Migrer vers Microsoft 365 depuis IONOS, OVH ou Gandi (guide complet 2026)
Vous utilisez encore IONOS, OVH ou Gandi pour vos emails professionnels et envisagez de basculer vers Microsoft 365 ? Ce guide détaille chaque étape, les pièges à éviter, et le timing optimal pour migrer sans perdre un seul email — testé sur plus de 30 PME africaines.
Sommaire
- 1. Pourquoi quitter IONOS / OVH / Gandi pour Microsoft 365
- 2. Pré-requis avant de commencer
- 3. Les 7 étapes de la migration (timing optimal)

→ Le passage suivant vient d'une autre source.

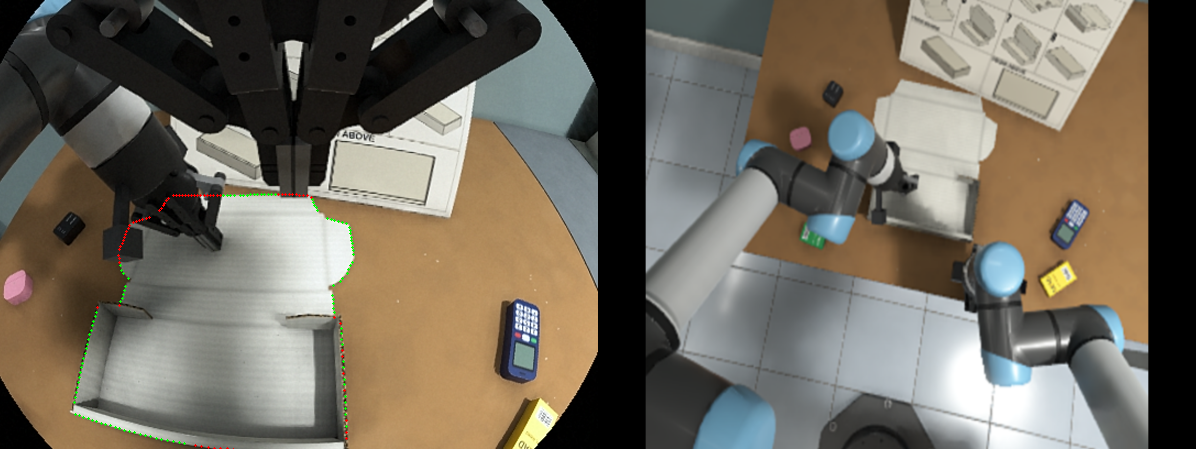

- 4. 5 pièges fréquents et comment les éviter
- 5. Faire soi-même ou déléguer : le calcul coût/temps
- 6. Et après la migration : 4 actions des 30 premiers jours
- 7. Récap et prochaines étapes
Pourquoi quitter IONOS / OVH / Gandi pour Microsoft 365
Les hébergeurs européens classiques restent compétitifs sur le prix de l'email basique, mais Microsoft 365 apporte des fonctionnalités qui, pour une PME, justifient l'écart de prix : Office desktop installé sur 5 appareils par utilisateur, Teams avec visio HD et enregistrement, OneDrive 1 To par boîte, et un anti-spam Microsoft Defender qui filtre 99,9 % du phishing.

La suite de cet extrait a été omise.